Menurut Frazer, memang ada suatu perbedaan yang besar antara magic

dan religi; magic adalah segala sistem perbuatan dan sikap manusia untuk

mencapai suatu maksud dengan menguasai dan mempergunakan kekuatan dan

hukum-hukum gaib yang ada di dalam alam. Sebaliknya, religi adalah segala

sistem perbuatan manusia untuk mencapai suatu maksud dengan cara

menyandarkan diri kepada kemauan dan kekuasaan mahluk-mahluk halus seperti

roh-roh, dewa, dan sebagainya.

Seperti halnya teori krisis yang disampaikan oleh M. Crawley (1905:8)

dan A.Van Gennep (1909:3); menurut ke dua orang ini, dalam jangka waktu

hidupnya, manusia mengalami banyak krisis yang menjadi sering obyek perhatian

dan dianggap sebagai suatu yang menakutkan.
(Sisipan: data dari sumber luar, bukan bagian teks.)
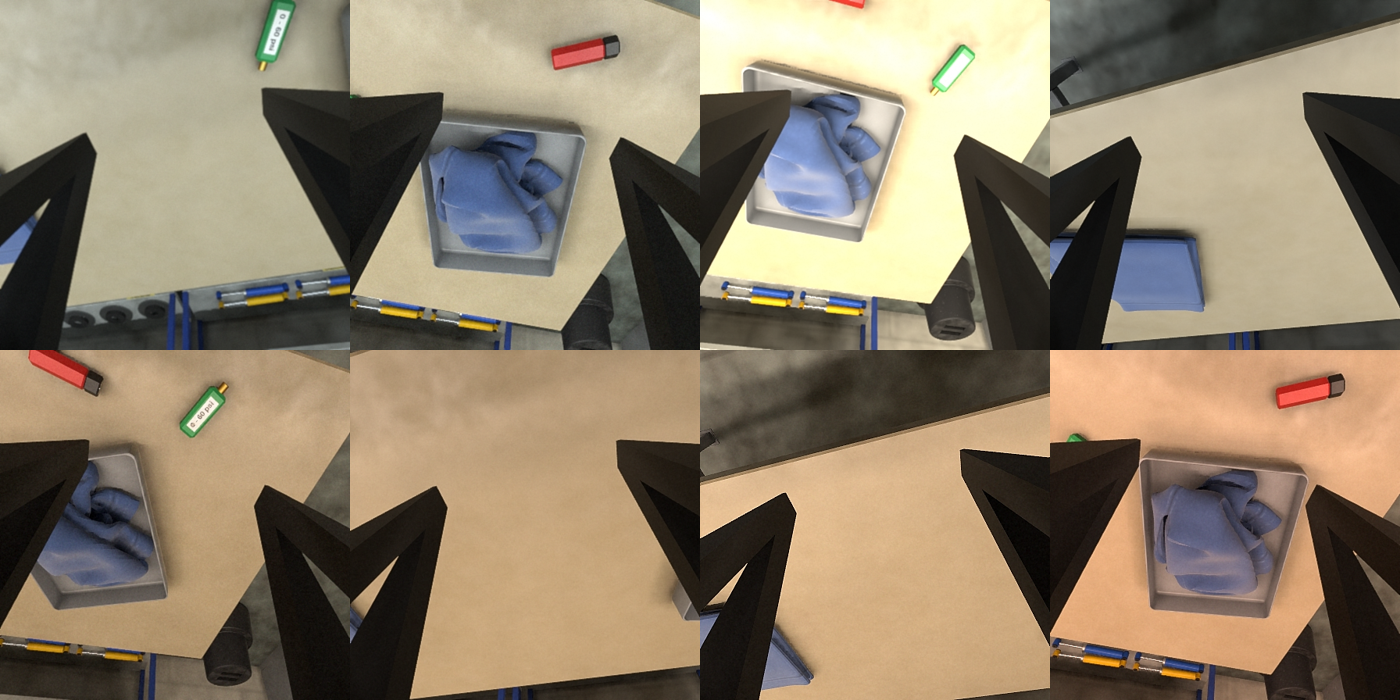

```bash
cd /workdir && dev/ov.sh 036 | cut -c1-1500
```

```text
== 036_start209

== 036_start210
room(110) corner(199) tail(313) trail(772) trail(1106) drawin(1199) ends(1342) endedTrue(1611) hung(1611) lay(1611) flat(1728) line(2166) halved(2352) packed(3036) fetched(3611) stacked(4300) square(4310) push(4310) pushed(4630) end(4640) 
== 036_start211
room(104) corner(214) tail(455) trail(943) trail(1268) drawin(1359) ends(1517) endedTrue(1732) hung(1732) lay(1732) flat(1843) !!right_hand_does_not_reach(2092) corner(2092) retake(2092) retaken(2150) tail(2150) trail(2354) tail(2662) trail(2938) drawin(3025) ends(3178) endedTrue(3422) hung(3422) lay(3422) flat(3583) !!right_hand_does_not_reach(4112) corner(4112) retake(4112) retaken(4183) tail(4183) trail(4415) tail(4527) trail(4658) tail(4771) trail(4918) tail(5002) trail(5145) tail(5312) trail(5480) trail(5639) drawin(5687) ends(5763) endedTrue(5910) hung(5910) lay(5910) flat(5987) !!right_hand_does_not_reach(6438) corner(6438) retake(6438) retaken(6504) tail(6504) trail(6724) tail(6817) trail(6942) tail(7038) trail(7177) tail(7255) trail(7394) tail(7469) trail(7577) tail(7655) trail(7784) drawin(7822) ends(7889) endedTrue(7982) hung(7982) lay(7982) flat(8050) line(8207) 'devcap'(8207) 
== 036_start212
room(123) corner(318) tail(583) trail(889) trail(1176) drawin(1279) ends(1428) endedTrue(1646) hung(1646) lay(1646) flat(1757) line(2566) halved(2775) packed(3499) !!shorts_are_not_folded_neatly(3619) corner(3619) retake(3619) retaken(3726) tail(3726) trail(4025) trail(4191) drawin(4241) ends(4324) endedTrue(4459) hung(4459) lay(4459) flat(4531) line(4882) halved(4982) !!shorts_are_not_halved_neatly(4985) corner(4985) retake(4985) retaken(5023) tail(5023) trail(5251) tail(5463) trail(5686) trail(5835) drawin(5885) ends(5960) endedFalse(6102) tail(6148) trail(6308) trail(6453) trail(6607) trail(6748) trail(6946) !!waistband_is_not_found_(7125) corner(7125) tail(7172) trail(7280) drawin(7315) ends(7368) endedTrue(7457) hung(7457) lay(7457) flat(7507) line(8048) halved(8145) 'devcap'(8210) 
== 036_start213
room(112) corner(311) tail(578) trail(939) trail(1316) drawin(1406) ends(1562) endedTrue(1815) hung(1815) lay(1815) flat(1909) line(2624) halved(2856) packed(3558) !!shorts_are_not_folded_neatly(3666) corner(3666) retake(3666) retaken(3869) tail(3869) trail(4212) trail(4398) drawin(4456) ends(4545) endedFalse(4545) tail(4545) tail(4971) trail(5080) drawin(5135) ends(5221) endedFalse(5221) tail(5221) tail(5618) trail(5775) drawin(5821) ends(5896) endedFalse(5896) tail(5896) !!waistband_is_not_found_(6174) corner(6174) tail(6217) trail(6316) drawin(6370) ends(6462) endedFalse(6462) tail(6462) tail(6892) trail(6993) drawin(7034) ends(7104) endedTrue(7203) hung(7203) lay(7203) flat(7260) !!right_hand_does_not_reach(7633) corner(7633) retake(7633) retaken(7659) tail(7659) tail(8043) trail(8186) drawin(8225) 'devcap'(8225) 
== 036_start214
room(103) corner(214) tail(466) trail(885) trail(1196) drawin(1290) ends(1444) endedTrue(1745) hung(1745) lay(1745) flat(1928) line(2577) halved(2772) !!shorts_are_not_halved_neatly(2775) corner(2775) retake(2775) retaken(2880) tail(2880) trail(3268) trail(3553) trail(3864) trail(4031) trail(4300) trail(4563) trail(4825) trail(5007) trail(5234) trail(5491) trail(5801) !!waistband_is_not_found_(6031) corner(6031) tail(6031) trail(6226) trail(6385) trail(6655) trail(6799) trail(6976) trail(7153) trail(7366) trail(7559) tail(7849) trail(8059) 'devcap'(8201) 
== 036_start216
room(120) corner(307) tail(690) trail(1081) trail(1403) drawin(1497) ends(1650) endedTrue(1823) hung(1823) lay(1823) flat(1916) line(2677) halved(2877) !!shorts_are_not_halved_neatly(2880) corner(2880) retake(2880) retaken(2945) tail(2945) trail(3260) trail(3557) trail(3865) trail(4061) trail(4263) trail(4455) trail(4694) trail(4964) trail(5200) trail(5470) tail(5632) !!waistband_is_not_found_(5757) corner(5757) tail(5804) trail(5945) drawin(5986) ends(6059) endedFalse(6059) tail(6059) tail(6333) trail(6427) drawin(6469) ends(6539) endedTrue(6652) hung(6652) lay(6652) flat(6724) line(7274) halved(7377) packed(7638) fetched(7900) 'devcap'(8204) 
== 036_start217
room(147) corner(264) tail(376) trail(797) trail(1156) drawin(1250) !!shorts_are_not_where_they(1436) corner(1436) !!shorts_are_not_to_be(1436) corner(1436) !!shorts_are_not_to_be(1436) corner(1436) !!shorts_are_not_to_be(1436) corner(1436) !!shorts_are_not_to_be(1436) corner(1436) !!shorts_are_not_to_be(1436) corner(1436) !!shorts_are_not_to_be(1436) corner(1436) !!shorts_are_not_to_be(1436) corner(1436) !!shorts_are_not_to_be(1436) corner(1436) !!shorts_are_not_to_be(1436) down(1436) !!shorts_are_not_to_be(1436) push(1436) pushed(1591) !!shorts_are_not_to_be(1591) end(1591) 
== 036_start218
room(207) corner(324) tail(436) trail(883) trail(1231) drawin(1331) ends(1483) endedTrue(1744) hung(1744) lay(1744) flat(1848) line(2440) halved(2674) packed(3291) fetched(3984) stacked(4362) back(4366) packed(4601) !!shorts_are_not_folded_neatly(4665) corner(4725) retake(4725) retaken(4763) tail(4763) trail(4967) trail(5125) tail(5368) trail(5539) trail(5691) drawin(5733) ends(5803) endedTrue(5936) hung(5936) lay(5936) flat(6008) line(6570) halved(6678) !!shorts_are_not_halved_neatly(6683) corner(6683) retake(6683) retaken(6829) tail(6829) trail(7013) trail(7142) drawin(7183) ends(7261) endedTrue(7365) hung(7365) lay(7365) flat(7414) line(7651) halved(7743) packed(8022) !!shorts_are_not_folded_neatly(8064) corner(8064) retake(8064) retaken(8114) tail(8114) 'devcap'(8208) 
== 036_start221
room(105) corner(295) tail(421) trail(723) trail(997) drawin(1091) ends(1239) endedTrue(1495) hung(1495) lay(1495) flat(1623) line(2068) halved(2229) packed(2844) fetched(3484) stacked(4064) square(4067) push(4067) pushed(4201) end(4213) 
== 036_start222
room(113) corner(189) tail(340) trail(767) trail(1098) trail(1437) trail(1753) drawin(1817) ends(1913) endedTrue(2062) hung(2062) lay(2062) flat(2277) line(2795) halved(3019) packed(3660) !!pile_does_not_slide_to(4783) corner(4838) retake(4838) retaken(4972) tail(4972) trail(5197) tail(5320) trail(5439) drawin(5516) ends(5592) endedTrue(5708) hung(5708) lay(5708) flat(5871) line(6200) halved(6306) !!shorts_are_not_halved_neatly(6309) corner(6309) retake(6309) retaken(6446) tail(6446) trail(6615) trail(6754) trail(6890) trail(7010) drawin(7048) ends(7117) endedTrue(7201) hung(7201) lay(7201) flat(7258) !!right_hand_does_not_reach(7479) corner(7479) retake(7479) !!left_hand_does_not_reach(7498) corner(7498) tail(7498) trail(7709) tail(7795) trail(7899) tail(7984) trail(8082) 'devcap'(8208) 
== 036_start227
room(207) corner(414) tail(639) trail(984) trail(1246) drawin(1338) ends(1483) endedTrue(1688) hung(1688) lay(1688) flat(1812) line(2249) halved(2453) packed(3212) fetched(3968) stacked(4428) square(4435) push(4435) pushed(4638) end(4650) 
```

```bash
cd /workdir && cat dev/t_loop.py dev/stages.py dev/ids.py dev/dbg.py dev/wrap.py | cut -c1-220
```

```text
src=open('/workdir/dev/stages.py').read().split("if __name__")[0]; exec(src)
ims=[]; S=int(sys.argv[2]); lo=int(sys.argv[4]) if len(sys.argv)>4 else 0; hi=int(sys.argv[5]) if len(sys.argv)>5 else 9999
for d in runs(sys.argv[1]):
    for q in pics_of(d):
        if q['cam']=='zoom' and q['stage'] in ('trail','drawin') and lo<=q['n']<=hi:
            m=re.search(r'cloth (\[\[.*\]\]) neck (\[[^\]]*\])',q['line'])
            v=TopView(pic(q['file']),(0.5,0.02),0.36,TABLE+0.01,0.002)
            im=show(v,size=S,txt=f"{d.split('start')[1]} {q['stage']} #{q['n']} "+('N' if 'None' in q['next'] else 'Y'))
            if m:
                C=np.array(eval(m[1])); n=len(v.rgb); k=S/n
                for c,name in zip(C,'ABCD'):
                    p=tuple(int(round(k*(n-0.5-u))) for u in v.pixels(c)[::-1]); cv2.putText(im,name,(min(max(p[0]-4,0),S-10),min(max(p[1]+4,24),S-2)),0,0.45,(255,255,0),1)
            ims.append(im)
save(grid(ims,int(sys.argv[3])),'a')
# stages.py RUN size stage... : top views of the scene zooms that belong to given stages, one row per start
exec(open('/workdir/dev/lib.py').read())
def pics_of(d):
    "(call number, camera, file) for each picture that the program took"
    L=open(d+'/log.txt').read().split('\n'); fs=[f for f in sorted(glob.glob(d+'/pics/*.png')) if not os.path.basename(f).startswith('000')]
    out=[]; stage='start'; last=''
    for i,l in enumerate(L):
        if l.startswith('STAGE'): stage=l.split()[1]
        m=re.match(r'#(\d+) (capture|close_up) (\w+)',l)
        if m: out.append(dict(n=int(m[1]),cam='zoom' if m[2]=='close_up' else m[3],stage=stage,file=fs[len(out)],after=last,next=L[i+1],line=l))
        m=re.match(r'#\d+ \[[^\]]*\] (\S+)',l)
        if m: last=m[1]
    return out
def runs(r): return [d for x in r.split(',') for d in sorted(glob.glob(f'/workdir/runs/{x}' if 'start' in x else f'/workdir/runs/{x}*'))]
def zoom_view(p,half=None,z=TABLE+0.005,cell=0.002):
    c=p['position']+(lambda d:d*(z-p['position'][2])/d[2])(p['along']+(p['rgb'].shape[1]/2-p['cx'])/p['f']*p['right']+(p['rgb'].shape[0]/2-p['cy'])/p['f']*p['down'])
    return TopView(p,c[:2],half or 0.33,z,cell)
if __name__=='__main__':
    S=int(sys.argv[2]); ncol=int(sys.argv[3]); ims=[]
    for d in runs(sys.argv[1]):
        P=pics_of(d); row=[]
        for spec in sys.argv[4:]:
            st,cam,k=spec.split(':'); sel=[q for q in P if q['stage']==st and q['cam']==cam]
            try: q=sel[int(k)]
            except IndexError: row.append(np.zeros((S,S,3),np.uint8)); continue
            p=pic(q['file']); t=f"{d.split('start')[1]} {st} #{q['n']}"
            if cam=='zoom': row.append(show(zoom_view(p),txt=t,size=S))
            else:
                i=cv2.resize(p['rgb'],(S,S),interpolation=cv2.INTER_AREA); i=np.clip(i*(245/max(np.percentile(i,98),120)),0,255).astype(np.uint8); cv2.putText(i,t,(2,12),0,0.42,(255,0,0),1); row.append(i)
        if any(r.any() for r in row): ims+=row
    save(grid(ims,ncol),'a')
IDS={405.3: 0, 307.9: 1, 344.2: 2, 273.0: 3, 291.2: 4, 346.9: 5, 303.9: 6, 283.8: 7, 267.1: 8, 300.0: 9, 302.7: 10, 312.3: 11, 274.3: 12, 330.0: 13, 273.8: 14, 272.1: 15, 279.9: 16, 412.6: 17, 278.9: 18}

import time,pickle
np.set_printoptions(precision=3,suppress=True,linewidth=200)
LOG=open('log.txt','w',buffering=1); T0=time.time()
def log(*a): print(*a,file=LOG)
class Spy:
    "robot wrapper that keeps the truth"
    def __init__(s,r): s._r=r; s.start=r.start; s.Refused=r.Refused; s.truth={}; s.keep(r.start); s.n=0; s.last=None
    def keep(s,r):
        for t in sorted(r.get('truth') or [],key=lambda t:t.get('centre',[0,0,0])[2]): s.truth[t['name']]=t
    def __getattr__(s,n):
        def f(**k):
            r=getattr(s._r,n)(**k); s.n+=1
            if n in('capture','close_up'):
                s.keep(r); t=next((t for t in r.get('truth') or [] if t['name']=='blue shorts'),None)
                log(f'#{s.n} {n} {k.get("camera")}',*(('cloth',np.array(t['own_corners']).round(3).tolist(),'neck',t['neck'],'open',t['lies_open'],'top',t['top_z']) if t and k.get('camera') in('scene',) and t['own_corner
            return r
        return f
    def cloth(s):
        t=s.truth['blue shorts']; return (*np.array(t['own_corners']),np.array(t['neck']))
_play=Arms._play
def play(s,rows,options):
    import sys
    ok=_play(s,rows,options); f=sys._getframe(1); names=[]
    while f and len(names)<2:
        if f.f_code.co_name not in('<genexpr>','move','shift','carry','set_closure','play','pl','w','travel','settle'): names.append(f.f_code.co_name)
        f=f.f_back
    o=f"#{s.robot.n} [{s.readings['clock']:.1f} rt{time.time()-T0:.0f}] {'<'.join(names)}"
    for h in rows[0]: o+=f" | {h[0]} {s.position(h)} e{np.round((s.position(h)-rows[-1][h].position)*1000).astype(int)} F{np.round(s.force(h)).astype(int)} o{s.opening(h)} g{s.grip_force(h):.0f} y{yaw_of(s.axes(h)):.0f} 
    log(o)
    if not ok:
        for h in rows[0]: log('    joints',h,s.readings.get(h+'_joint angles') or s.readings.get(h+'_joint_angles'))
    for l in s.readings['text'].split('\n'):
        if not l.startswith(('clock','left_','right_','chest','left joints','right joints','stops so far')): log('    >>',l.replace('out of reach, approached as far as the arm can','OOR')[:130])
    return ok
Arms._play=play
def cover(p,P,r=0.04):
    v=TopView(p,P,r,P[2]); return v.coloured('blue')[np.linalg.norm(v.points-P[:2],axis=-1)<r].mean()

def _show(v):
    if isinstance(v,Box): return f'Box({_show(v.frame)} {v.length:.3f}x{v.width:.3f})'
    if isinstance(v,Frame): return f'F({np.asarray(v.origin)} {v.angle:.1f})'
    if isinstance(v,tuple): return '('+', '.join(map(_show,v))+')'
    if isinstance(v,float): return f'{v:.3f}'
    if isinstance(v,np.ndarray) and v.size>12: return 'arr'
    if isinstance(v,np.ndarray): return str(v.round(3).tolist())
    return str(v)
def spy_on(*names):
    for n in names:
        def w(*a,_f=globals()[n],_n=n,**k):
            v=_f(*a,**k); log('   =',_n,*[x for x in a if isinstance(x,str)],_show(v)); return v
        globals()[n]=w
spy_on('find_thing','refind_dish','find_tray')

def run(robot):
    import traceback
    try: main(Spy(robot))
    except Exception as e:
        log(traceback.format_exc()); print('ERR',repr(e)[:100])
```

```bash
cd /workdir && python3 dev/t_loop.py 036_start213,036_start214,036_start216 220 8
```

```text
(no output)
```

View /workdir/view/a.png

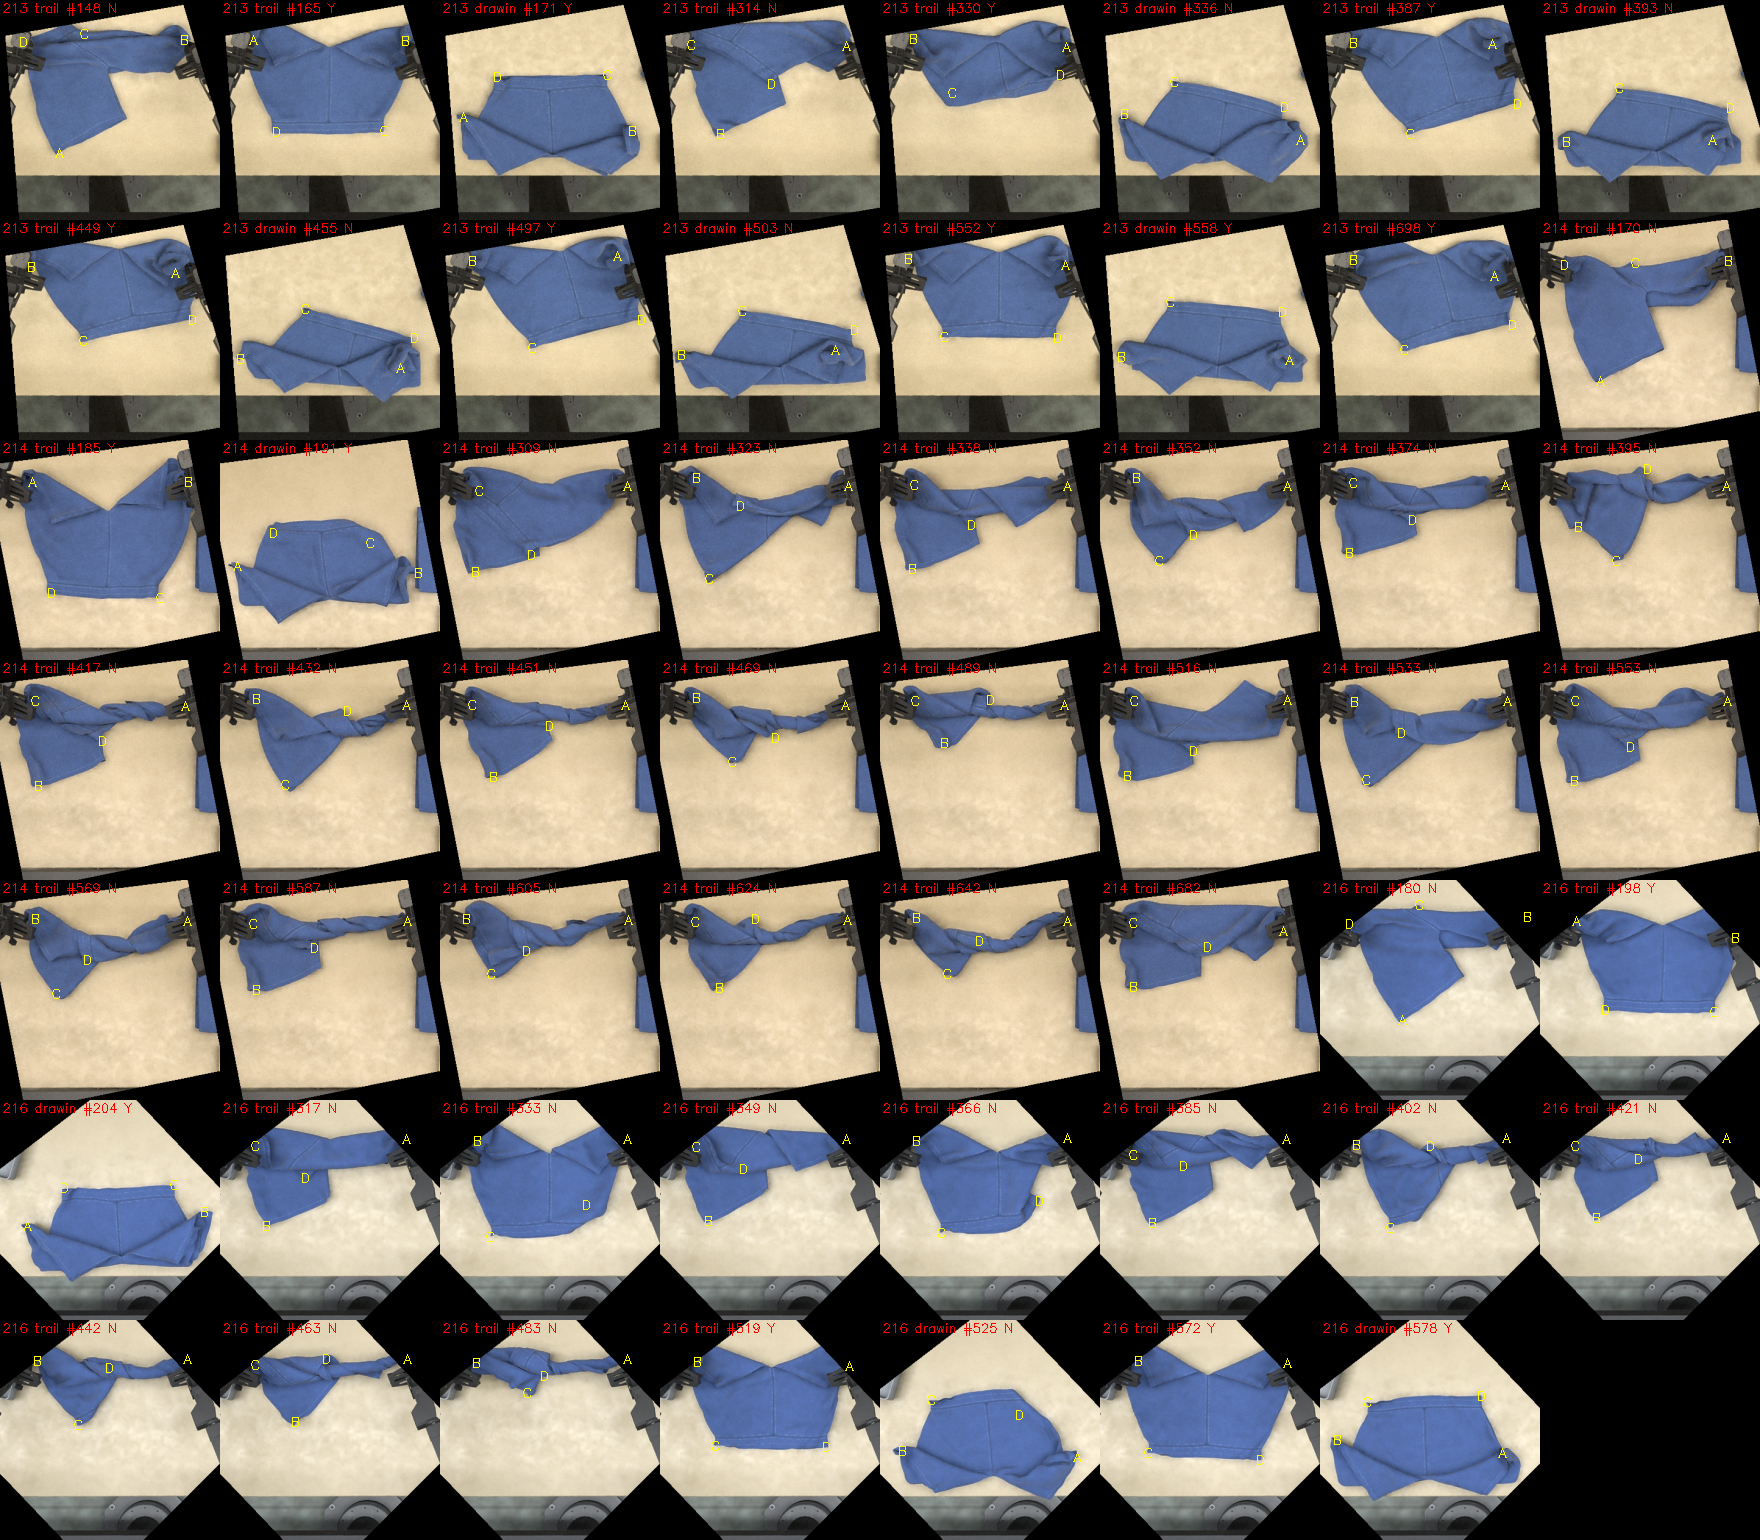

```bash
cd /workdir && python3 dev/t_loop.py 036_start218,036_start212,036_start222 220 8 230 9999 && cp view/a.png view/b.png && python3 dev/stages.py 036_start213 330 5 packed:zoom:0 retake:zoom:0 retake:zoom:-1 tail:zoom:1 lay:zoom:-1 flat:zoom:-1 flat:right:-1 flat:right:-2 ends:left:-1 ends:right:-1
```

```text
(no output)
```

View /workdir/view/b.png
Bertapapun bahagianya hidup

orang, entah sering atau jarang terjadi bahwa orang itu akan ingat akan

kemungkinan-kemungkinan timbulnya krisis dalam hidupnya; krisis –krisis itu

terutama berupa bencana-bencana sekitar sakit dan maut (mati), suatu keadaan

yang sukar bahkan tidak dapat dikuasai dengan segala kepandaian, kekuasaan,

atau harta benda kekayaan yang mungkin dimilkinya.

Dalam jangka waktu hidup manusia, ada berbagaimasa dimana

kemungkinan adanya sakit maut ini besar sekali, yaitu misalnya saat kanak-kanak,

masa peralihan dari usia pemuda ke dewasa , masa hamil, masa kelahiran, dan

14
akhirnya maut. Van Gennep menyebut masa-masa itu sebagai crisis rites atau rites

de passage.Dalam menghadapi masa krisis serupa itu manusia butuh melakukan

perbuatan untuk memperteguh imannya dan menguatkan dirinya; perbuatan-

perbuatan serupa itu, yang berupa upacara-upacara pada masa krisis tadi itulah

yang merupakan pangkal dari religi dan bentuk-bentuk religi yang tertua.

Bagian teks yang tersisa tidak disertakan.